子どもが自分の話したいことをどんどん描きながら話しますので、目で見て理解できます。わからなくなっても、「ねぇ、これってどういうこと?」「この言葉の意味って何だっけ?」と質問ができます。この質問には大切な価値があります。それは、質問されながら話すことで、互いの理解の度合いを確認しながら話そうとする姿勢が身についていくのです。「〜ってわかる? ……だよ。」と相手を気遣い、説明している姿も多くなっていきます。
3.導入の指導言は「汚く描きなさい」?
模造紙1枚とペンさえあれば明日からでも始められるファシリテーション・グラフィック。しかし、最初は子どもたちの手がなかなか動き出しません。それは、ノート指導が身についている子どもは、「キレイに・わかりやすく・丁寧に」まとめようとするからです。

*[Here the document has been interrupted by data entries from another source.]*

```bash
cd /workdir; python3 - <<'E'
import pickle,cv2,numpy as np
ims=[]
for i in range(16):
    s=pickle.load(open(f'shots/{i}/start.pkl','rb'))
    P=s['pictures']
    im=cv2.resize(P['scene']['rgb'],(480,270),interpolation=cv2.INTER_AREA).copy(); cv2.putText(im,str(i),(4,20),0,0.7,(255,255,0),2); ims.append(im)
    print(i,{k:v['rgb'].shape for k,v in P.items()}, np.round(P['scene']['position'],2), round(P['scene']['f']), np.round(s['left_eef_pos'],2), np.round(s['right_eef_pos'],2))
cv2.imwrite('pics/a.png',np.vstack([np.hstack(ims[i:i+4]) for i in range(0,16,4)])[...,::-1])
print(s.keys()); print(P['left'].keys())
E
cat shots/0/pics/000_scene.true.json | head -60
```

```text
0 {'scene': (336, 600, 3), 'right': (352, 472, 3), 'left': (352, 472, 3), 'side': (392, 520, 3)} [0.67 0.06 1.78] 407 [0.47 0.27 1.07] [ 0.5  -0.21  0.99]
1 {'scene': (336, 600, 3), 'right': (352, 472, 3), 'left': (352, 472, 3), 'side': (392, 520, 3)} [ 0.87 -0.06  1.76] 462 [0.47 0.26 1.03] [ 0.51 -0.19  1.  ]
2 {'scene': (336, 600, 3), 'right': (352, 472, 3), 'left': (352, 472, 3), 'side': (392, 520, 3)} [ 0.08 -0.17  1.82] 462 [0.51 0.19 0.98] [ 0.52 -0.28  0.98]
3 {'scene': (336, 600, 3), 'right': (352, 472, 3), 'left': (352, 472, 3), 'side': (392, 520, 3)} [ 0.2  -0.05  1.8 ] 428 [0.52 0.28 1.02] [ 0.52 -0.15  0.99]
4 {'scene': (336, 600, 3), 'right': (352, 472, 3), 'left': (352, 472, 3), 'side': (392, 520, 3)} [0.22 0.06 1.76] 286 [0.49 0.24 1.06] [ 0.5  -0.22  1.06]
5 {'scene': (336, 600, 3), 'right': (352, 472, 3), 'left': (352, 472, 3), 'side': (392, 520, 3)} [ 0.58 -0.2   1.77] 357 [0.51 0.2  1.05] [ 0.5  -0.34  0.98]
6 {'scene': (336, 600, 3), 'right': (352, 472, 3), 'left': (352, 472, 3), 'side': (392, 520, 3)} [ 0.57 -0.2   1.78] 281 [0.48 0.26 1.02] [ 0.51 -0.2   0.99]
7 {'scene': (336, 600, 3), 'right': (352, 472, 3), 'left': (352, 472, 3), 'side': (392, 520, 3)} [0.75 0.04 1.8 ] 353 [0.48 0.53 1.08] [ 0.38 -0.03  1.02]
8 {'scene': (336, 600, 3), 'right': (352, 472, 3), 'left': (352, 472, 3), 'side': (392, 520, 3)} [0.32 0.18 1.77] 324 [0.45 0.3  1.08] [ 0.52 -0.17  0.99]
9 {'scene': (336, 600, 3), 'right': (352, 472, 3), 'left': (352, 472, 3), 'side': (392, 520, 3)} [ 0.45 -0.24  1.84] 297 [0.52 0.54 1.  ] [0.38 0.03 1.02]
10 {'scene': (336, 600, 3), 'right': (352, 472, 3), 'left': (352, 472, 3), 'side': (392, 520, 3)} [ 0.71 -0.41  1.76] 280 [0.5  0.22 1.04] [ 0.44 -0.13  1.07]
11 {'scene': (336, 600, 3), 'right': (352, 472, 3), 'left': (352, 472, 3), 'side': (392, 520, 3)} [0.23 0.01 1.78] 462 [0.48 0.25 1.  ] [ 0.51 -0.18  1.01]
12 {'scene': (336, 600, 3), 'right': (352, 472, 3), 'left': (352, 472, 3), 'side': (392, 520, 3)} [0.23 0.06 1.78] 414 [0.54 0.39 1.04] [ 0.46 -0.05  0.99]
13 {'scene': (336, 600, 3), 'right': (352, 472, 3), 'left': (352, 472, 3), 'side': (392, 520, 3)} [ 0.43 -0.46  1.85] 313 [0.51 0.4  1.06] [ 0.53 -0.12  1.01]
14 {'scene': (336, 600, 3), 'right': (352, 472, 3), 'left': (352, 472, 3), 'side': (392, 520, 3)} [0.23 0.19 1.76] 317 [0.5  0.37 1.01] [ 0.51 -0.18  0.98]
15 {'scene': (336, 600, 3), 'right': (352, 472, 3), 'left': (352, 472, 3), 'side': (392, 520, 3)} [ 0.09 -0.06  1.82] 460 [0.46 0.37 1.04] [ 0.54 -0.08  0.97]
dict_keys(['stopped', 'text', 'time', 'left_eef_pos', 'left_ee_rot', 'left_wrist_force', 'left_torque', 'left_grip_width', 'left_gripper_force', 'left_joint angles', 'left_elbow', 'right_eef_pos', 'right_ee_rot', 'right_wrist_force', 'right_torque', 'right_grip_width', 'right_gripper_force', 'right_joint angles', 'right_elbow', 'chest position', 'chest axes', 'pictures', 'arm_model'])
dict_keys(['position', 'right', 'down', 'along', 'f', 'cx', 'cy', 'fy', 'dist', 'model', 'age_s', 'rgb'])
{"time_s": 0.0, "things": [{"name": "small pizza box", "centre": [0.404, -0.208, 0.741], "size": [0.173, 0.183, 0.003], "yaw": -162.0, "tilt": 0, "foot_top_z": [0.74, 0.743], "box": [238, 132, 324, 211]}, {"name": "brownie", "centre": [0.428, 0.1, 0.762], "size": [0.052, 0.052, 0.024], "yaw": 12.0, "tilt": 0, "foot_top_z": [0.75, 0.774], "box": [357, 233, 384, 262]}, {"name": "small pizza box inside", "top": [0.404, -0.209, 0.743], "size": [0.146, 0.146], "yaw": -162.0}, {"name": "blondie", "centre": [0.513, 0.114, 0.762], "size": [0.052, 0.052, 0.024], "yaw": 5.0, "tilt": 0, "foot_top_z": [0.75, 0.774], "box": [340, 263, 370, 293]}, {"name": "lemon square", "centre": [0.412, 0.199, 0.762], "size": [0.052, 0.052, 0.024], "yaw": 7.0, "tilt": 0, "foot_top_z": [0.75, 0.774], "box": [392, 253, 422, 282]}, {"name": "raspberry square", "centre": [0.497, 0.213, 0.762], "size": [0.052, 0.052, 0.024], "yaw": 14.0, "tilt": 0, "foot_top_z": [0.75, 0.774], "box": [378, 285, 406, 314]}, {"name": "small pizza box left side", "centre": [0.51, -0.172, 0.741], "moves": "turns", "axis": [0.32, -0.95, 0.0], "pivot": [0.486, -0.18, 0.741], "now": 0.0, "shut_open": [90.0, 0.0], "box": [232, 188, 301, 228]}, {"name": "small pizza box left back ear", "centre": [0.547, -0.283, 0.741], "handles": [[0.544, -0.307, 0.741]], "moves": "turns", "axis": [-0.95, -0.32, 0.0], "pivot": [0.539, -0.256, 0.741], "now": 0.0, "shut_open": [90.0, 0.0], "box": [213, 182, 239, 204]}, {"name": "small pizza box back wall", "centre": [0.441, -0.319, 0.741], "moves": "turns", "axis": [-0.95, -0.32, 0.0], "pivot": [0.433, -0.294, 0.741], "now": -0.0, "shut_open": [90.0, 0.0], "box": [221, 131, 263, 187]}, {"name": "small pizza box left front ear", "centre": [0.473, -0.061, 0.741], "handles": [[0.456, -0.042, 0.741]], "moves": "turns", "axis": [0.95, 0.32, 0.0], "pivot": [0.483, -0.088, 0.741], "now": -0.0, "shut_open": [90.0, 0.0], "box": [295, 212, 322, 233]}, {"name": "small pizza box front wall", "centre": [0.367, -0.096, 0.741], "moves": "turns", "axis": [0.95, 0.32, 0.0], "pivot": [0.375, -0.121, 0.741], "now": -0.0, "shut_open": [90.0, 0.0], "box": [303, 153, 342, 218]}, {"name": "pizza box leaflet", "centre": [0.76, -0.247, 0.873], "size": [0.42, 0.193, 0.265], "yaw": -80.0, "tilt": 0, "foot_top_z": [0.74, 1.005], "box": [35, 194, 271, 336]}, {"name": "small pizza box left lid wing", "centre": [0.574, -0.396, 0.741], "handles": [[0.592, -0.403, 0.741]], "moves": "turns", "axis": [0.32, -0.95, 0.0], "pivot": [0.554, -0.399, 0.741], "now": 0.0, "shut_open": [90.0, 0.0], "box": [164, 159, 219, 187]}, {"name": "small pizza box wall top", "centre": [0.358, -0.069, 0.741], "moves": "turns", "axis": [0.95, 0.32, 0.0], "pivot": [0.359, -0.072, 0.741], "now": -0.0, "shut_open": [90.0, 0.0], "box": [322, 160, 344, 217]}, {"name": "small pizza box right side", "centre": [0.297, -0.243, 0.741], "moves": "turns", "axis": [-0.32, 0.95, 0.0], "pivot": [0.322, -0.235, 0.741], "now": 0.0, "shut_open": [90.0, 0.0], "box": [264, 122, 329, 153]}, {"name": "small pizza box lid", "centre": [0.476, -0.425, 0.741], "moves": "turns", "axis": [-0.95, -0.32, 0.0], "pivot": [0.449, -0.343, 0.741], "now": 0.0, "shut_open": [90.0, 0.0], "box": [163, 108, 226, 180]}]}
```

そんなとき効果的なのが「汚く描きなさい」という指示です。子どもたちが自由に思ったことを描きながら自分の考えをまとめていくとき、そのプロセスには描いたものの美しさはいりません。自由に・どんどん・遠慮なく描き続けることによって、楽しみながら授業に参加するA君と、A君を話し合いの中に生かす子どもたちの姿が見られるようになっていくはずです。